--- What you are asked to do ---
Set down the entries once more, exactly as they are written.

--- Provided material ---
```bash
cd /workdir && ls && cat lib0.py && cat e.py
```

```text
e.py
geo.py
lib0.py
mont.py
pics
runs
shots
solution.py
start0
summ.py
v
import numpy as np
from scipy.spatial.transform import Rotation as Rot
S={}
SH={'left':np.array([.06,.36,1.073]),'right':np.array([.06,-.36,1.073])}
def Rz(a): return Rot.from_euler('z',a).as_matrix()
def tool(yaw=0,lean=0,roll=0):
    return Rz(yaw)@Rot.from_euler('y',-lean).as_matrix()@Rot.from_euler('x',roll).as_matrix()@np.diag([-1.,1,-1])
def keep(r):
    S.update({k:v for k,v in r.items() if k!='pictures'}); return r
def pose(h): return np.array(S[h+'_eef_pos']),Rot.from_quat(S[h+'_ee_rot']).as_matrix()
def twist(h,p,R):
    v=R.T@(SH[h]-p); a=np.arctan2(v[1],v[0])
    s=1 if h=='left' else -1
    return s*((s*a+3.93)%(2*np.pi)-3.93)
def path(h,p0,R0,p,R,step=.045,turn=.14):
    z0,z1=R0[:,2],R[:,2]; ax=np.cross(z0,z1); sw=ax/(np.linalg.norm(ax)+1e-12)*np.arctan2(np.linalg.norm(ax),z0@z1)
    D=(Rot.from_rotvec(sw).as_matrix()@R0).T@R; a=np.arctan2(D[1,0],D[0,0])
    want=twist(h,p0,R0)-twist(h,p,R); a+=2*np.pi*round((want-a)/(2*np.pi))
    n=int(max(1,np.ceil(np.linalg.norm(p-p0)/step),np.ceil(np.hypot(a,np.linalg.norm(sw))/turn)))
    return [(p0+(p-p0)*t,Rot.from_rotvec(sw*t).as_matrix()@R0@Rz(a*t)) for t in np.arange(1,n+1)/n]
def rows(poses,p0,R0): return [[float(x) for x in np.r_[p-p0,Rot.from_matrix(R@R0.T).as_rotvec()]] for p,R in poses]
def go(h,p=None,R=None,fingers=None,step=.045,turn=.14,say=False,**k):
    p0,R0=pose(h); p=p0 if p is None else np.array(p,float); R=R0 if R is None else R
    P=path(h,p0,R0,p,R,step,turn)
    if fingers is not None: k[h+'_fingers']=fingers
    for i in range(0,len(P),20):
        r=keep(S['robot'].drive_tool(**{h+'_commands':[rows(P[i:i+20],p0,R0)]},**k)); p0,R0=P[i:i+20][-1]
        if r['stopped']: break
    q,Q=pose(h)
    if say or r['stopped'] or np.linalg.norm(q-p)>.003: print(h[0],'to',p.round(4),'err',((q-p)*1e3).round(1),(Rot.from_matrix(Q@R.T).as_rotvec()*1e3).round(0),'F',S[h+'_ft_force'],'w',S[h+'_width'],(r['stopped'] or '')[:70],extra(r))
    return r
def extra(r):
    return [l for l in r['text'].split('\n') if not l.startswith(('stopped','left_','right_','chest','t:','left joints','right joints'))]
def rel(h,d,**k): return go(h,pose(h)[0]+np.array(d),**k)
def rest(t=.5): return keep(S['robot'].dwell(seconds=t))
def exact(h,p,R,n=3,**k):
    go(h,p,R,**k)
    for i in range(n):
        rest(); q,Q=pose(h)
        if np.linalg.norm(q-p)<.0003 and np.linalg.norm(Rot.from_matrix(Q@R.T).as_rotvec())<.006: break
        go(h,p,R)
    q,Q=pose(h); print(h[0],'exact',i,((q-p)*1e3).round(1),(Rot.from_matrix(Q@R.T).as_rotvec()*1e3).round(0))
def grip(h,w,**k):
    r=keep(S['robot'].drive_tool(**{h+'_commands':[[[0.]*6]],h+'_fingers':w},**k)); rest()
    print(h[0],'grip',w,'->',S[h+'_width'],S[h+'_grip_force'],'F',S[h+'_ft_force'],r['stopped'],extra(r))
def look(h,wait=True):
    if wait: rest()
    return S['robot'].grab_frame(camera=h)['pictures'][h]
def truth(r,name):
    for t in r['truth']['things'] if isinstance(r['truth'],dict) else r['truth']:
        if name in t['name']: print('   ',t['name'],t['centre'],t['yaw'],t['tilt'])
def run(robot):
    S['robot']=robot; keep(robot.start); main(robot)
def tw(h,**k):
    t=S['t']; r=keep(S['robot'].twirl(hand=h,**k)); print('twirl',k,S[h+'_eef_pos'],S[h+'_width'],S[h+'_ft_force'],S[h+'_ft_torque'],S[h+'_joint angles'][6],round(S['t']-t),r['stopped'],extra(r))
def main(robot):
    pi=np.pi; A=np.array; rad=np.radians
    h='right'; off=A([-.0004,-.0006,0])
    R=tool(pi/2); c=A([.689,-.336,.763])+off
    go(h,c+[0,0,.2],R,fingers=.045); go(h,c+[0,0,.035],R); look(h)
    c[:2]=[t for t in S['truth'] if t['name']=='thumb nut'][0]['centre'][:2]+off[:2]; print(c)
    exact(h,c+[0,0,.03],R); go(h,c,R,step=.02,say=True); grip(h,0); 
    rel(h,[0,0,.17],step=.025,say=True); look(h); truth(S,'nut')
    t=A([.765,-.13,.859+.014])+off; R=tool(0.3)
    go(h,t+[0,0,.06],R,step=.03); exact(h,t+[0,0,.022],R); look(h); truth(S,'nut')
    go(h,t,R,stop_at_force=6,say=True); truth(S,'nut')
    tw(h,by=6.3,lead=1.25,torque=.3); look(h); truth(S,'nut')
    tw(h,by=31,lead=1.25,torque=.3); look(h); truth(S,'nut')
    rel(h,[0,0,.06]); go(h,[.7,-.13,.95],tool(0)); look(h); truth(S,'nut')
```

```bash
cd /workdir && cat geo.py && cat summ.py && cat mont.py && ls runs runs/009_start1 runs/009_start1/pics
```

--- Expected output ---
```bash
cd /workdir && ls && cat lib0.py && cat e.py
```

```text
e.py
geo.py
lib0.py
mont.py
pics
runs
shots
solution.py
start0
summ.py
v
import numpy as np
from scipy.spatial.transform import Rotation as Rot
S={}
SH={'left':np.array([.06,.36,1.073]),'right':np.array([.06,-.36,1.073])}
def Rz(a): return Rot.from_euler('z',a).as_matrix()
def tool(yaw=0,lean=0,roll=0):
    return Rz(yaw)@Rot.from_euler('y',-lean).as_matrix()@Rot.from_euler('x',roll).as_matrix()@np.diag([-1.,1,-1])
def keep(r):
    S.update({k:v for k,v in r.items() if k!='pictures'}); return r
def pose(h): return np.array(S[h+'_eef_pos']),Rot.from_quat(S[h+'_ee_rot']).as_matrix()
def twist(h,p,R):
    v=R.T@(SH[h]-p); a=np.arctan2(v[1],v[0])
    s=1 if h=='left' else -1
    return s*((s*a+3.93)%(2*np.pi)-3.93)
def path(h,p0,R0,p,R,step=.045,turn=.14):
    z0,z1=R0[:,2],R[:,2]; ax=np.cross(z0,z1); sw=ax/(np.linalg.norm(ax)+1e-12)*np.arctan2(np.linalg.norm(ax),z0@z1)
    D=(Rot.from_rotvec(sw).as_matrix()@R0).T@R; a=np.arctan2(D[1,0],D[0,0])
    want=twist(h,p0,R0)-twist(h,p,R); a+=2*np.pi*round((want-a)/(2*np.pi))
    n=int(max(1,np.ceil(np.linalg.norm(p-p0)/step),np.ceil(np.hypot(a,np.linalg.norm(sw))/turn)))
    return [(p0+(p-p0)*t,Rot.from_rotvec(sw*t).as_matrix()@R0@Rz(a*t)) for t in np.arange(1,n+1)/n]
def rows(poses,p0,R0): return [[float(x) for x in np.r_[p-p0,Rot.from_matrix(R@R0.T).as_rotvec()]] for p,R in poses]
def go(h,p=None,R=None,fingers=None,step=.045,turn=.14,say=False,**k):
    p0,R0=pose(h); p=p0 if p is None else np.array(p,float); R=R0 if R is None else R
    P=path(h,p0,R0,p,R,step,turn)
    if fingers is not None: k[h+'_fingers']=fingers
    for i in range(0,len(P),20):
        r=keep(S['robot'].drive_tool(**{h+'_commands':[rows(P[i:i+20],p0,R0)]},**k)); p0,R0=P[i:i+20][-1]
        if r['stopped']: break
    q,Q=pose(h)
    if say or r['stopped'] or np.linalg.norm(q-p)>.003: print(h[0],'to',p.round(4),'err',((q-p)*1e3).round(1),(Rot.from_matrix(Q@R.T).as_rotvec()*1e3).round(0),'F',S[h+'_ft_force'],'w',S[h+'_width'],(r['stopped'] or '')[:70],extra(r))
    return r
def extra(r):
    return [l for l in r['text'].split('\n') if not l.startswith(('stopped','left_','right_','chest','t:','left joints','right joints'))]
def rel(h,d,**k): return go(h,pose(h)[0]+np.array(d),**k)
def rest(t=.5): return keep(S['robot'].dwell(seconds=t))
def exact(h,p,R,n=3,**k):
    go(h,p,R,**k)
    for i in range(n):
        rest(); q,Q=pose(h)
        if np.linalg.norm(q-p)<.0003 and np.linalg.norm(Rot.from_matrix(Q@R.T).as_rotvec())<.006: break
        go(h,p,R)
    q,Q=pose(h); print(h[0],'exact',i,((q-p)*1e3).round(1),(Rot.from_matrix(Q@R.T).as_rotvec()*1e3).round(0))
def grip(h,w,**k):
    r=keep(S['robot'].drive_tool(**{h+'_commands':[[[0.]*6]],h+'_fingers':w},**k)); rest()
    print(h[0],'grip',w,'->',S[h+'_width'],S[h+'_grip_force'],'F',S[h+'_ft_force'],r['stopped'],extra(r))
def look(h,wait=True):
    if wait: rest()
    return S['robot'].grab_frame(camera=h)['pictures'][h]
def truth(r,name):
    for t in r['truth']['things'] if isinstance(r['truth'],dict) else r['truth']:
        if name in t['name']: print('   ',t['name'],t['centre'],t['yaw'],t['tilt'])
def run(robot):
    S['robot']=robot; keep(robot.start); main(robot)
def tw(h,**k):
    t=S['t']; r=keep(S['robot'].twirl(hand=h,**k)); print('twirl',k,S[h+'_eef_pos'],S[h+'_width'],S[h+'_ft_force'],S[h+'_ft_torque'],S[h+'_joint angles'][6],round(S['t']-t),r['stopped'],extra(r))
def main(robot):
    pi=np.pi; A=np.array; rad=np.radians
    h='right'; off=A([-.0004,-.0006,0])
    R=tool(pi/2); c=A([.689,-.336,.763])+off
    go(h,c+[0,0,.2],R,fingers=.045); go(h,c+[0,0,.035],R); look(h)
    c[:2]=[t for t in S['truth'] if t['name']=='thumb nut'][0]['centre'][:2]+off[:2]; print(c)
    exact(h,c+[0,0,.03],R); go(h,c,R,step=.02,say=True); grip(h,0); 
    rel(h,[0,0,.17],step=.025,say=True); look(h); truth(S,'nut')
    t=A([.765,-.13,.859+.014])+off; R=tool(0.3)
    go(h,t+[0,0,.06],R,step=.03); exact(h,t+[0,0,.022],R); look(h); truth(S,'nut')
    go(h,t,R,stop_at_force=6,say=True); truth(S,'nut')
    tw(h,by=6.3,lead=1.25,torque=.3); look(h); truth(S,'nut')
    tw(h,by=31,lead=1.25,torque=.3); look(h); truth(S,'nut')
    rel(h,[0,0,.06]); go(h,[.7,-.13,.95],tool(0)); look(h); truth(S,'nut')
```

```bash
cd /workdir && cat geo.py && cat summ.py && cat mont.py && ls runs runs/009_start1 runs/009_start1/pics
```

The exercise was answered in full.